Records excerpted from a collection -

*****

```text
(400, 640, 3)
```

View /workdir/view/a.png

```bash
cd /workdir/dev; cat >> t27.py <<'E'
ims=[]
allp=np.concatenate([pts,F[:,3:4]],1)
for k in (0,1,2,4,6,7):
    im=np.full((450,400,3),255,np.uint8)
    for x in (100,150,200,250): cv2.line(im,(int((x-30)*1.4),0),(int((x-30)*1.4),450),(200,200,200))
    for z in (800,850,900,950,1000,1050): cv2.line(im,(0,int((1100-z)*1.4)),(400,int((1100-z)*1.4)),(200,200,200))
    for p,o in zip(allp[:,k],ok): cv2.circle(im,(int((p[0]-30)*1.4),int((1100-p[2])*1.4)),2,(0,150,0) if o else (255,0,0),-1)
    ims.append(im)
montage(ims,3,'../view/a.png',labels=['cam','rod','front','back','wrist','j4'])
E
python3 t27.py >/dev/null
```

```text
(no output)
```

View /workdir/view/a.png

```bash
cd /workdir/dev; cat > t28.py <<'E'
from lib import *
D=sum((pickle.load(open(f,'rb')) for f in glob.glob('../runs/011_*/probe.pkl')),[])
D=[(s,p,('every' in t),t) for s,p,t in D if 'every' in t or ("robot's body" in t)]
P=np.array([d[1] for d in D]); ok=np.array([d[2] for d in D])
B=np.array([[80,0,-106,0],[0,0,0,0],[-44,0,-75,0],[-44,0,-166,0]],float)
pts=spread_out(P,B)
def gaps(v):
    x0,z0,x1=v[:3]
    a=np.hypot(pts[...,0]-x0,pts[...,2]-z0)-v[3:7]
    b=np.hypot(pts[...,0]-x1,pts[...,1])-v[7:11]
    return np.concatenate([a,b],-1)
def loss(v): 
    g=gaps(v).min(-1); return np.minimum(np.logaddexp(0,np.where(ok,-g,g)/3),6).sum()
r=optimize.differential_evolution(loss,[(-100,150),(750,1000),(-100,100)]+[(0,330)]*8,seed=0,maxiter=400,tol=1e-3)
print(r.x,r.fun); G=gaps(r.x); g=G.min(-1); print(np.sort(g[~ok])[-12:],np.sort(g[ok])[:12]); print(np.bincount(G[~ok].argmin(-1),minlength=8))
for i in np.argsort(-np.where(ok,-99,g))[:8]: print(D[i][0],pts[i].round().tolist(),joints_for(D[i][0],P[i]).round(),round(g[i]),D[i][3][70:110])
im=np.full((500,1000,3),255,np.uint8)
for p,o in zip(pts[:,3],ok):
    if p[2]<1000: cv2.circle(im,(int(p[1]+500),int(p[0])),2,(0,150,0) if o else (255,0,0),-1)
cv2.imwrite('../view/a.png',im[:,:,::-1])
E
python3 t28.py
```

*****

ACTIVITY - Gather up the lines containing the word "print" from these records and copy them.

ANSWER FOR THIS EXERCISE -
print(r.x,r.fun); G=gaps(r.x); g=G.min(-1); print(np.sort(g[~ok])[-12:],np.sort(g[ok])[:12]); print(np.bincount(G[~ok].argmin(-1),minlength=8))
for i in np.argsort(-np.where(ok,-99,g))[:8]: print(D[i][0],pts[i].round().tolist(),joints_for(D[i][0],P[i]).round(),round(g[i]),D[i][3][70:110])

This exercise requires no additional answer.